Under the Iran nuclear deal, a UN arms embargo on the country and a travel ban on Quds Force commander Qasem Soleimani are due to expire next year. The Quds Force is the overseas arm of Iran’s Revolutionary Guards (IRGC).
Pompeo said the US State Department had put a clock on its website that was counting down to the removal of the measures.
“The international community will have plenty of time to see how long it has until Iran is unshackled to create new turmoil, and figure out what it must do to prevent this from happening,” he said.
Iran’s UN ambassador, Majid Takht Ravanchi, accused the United States of causing insecurity and instability with its military presence and “unbridled flow of American weaponry into this region, which has turned it into a powder keg.”
“While we are not seeking confrontation, we cannot and will not remain indifferent to the violation of our sovereignty. Therefore, in order to secure our borders and interests, we will vigorously exercise our inherent right to self-defense,” he told the Security Council.

Council action unlikely
At a Security Council meeting in December, Pompeo urged the 15-member body to prevent Iran from working on ballistic missiles capable of delivering nuclear weapons, carrying out test launches and establish “inspection and interdiction measures, in ports and on the high seas, to thwart Iran’s continuing efforts to circumvent arms restrictions.”
The council has not, and is unlikely to take any action on Iran. European powers have been scrambling to salvage the nuclear deal, while diplomats say Russia and China — which are council veto powers along with the United States, France and Britain — are likely to shield Iran from any action.
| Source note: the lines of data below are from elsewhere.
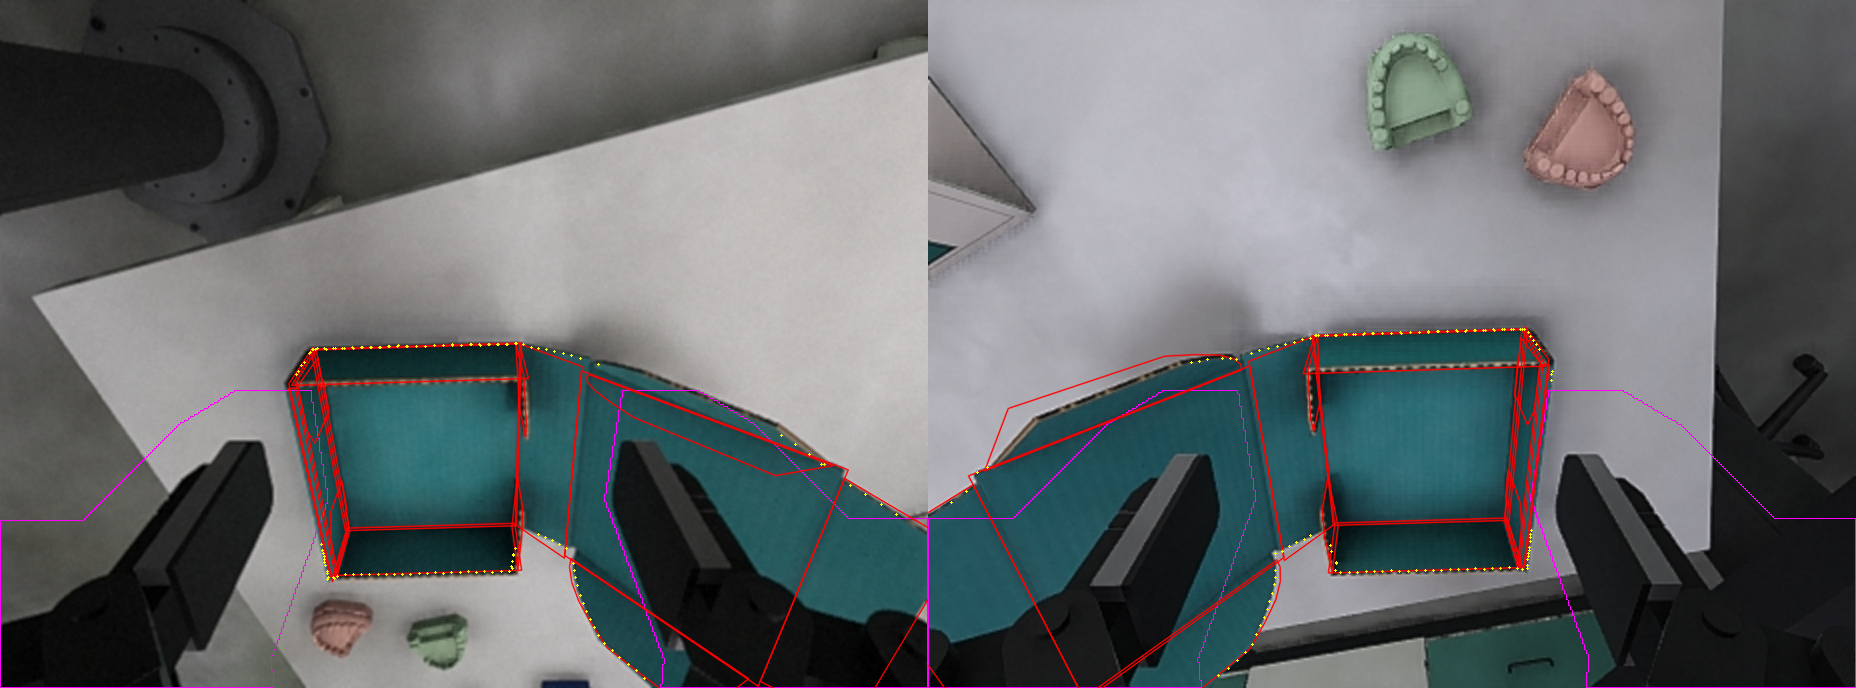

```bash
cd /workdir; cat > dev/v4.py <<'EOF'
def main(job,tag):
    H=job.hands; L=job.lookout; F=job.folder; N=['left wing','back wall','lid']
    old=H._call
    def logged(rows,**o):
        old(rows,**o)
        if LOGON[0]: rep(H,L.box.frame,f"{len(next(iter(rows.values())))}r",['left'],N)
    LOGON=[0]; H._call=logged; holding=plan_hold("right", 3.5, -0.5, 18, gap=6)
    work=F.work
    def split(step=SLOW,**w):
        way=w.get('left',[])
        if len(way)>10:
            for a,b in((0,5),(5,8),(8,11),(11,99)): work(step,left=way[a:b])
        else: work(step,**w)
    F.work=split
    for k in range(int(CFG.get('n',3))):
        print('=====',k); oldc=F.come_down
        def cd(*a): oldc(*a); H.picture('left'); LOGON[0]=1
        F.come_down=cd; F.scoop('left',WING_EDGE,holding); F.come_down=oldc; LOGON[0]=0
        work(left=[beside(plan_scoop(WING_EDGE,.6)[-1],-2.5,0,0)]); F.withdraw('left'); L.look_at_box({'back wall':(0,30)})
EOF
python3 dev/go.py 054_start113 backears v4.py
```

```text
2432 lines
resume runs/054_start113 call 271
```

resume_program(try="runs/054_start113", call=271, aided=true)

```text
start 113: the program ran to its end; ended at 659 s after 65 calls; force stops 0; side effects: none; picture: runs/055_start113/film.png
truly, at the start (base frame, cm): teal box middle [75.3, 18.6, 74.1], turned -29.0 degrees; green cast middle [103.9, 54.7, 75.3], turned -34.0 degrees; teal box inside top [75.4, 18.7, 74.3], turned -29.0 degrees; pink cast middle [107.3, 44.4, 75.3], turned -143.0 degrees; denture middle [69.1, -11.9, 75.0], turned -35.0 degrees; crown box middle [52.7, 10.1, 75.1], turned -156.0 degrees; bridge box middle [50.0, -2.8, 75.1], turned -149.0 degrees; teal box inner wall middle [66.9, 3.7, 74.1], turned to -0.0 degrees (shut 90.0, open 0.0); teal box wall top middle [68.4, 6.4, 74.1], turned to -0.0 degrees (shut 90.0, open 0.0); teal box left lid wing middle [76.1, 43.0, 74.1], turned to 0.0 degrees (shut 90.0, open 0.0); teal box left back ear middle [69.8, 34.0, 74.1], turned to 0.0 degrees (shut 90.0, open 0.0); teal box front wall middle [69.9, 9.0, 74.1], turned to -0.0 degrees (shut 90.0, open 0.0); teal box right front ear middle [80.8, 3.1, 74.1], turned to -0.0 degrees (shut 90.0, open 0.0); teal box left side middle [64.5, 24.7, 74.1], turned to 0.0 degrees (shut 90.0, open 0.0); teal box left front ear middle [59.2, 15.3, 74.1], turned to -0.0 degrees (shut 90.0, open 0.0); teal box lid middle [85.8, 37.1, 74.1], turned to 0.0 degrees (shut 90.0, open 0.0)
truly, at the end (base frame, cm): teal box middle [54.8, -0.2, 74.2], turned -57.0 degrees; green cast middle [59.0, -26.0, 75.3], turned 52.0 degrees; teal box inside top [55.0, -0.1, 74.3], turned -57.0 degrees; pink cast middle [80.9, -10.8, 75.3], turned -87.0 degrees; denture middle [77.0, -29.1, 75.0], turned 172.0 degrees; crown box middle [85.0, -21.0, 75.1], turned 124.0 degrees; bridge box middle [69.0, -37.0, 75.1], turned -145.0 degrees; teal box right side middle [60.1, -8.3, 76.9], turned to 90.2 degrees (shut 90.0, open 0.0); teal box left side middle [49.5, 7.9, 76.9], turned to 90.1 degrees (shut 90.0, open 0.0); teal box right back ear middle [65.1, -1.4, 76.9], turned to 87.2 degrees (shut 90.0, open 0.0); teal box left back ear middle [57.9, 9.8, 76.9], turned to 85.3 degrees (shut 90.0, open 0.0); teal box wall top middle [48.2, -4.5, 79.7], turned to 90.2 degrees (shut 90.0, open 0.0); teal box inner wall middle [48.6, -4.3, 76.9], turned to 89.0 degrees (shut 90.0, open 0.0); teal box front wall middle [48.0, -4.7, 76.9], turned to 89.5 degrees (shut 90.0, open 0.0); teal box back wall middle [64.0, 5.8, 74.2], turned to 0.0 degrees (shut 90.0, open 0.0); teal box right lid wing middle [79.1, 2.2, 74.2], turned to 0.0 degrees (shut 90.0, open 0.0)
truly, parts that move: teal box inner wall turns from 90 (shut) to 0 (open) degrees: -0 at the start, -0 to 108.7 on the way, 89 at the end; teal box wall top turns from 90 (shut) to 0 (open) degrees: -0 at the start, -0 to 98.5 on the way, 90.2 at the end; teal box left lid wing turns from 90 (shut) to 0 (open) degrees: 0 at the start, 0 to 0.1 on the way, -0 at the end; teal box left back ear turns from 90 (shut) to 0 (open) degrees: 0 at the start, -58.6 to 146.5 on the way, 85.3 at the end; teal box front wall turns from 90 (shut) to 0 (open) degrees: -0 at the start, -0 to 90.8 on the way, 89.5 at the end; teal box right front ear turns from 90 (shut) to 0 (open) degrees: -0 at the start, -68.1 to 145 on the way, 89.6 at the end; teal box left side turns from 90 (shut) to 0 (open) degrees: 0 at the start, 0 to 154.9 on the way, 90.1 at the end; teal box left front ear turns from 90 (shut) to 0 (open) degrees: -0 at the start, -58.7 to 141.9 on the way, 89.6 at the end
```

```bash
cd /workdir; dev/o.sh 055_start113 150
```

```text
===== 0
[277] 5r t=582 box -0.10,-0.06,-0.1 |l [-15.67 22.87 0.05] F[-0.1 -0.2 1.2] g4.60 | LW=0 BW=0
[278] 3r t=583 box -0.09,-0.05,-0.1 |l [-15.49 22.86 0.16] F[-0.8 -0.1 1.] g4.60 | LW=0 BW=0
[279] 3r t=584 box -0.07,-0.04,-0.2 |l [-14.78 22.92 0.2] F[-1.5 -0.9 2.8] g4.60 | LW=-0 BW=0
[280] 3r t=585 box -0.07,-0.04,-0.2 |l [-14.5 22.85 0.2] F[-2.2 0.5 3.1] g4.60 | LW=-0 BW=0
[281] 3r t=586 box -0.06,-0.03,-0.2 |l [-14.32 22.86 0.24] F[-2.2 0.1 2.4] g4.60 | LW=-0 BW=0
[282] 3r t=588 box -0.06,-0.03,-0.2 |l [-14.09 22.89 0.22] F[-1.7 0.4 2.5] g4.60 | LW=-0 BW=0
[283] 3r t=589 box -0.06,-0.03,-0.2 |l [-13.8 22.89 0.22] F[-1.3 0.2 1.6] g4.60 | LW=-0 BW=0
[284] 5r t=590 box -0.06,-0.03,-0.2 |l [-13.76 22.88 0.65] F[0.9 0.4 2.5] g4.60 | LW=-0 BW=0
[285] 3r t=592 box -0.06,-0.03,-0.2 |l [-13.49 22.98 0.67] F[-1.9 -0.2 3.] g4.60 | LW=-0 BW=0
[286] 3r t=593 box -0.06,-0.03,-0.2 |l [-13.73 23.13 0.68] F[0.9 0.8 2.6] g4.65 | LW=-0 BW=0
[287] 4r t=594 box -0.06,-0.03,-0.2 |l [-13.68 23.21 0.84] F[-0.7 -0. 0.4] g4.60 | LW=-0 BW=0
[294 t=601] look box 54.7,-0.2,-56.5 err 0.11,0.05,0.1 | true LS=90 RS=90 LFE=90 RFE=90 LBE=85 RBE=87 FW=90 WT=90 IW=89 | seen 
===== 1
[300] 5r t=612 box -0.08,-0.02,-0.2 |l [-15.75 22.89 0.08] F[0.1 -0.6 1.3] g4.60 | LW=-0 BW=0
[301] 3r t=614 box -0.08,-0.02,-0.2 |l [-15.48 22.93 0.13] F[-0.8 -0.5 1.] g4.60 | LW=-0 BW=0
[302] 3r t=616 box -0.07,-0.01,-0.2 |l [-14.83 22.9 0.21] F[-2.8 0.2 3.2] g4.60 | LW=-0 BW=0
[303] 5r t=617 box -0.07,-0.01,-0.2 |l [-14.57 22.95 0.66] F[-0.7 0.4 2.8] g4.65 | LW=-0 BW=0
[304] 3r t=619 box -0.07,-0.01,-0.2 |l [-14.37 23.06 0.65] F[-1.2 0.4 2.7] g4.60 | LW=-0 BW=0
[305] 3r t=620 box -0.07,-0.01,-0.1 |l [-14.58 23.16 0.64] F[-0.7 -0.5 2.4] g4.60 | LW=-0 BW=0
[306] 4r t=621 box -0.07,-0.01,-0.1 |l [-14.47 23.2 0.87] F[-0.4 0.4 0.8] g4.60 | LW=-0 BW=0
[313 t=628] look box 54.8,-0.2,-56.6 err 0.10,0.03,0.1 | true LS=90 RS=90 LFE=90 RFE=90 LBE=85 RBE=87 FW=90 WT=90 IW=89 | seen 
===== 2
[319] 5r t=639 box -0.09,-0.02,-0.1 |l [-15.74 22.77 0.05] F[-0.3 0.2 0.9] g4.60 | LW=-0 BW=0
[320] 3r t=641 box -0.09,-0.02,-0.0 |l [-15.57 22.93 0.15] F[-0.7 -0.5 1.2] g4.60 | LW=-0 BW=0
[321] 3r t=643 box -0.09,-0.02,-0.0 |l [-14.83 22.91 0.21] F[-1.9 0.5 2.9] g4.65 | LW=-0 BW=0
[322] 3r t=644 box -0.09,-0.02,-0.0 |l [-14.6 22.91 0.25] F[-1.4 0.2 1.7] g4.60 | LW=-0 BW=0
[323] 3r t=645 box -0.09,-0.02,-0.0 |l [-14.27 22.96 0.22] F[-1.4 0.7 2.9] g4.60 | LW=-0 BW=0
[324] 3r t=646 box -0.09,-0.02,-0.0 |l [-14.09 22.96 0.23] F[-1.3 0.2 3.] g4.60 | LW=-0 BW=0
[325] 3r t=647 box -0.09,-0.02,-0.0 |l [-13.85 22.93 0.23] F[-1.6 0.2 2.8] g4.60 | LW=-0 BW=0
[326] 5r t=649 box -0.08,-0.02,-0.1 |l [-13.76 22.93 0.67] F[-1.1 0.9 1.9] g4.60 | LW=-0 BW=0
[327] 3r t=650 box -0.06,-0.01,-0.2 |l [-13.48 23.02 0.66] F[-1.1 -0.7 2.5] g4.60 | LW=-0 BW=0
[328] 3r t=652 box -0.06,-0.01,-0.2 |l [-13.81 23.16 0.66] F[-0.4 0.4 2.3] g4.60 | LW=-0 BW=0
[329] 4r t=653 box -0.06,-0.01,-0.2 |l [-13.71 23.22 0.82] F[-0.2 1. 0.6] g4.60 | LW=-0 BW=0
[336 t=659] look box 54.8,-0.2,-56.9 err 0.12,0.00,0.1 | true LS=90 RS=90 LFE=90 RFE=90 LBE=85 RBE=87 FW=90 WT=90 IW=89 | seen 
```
The US special envoy for Iran, Brian Hook, signaled earlier on Tuesday that the United States would not try to trigger a return of all international sanctions on Iran through a dispute resolution process agreed under the nuclear deal and enshrined in a 2015 UN Security Council resolution.
Although the United States quit the nuclear deal, some diplomats have questioned whether Washington might still spark a so-called snapback of sanctions on Tehran at the Security Council because the UN resolution still names it as a party to the deal.
“We’re no longer in the deal and so the parties that are still in the deal will have to make their decisions with respect to using or not using the dispute resolution mechanism,” Hook told reporters in New York. “There’s no question that Iran is in breach of the Iran nuclear deal.”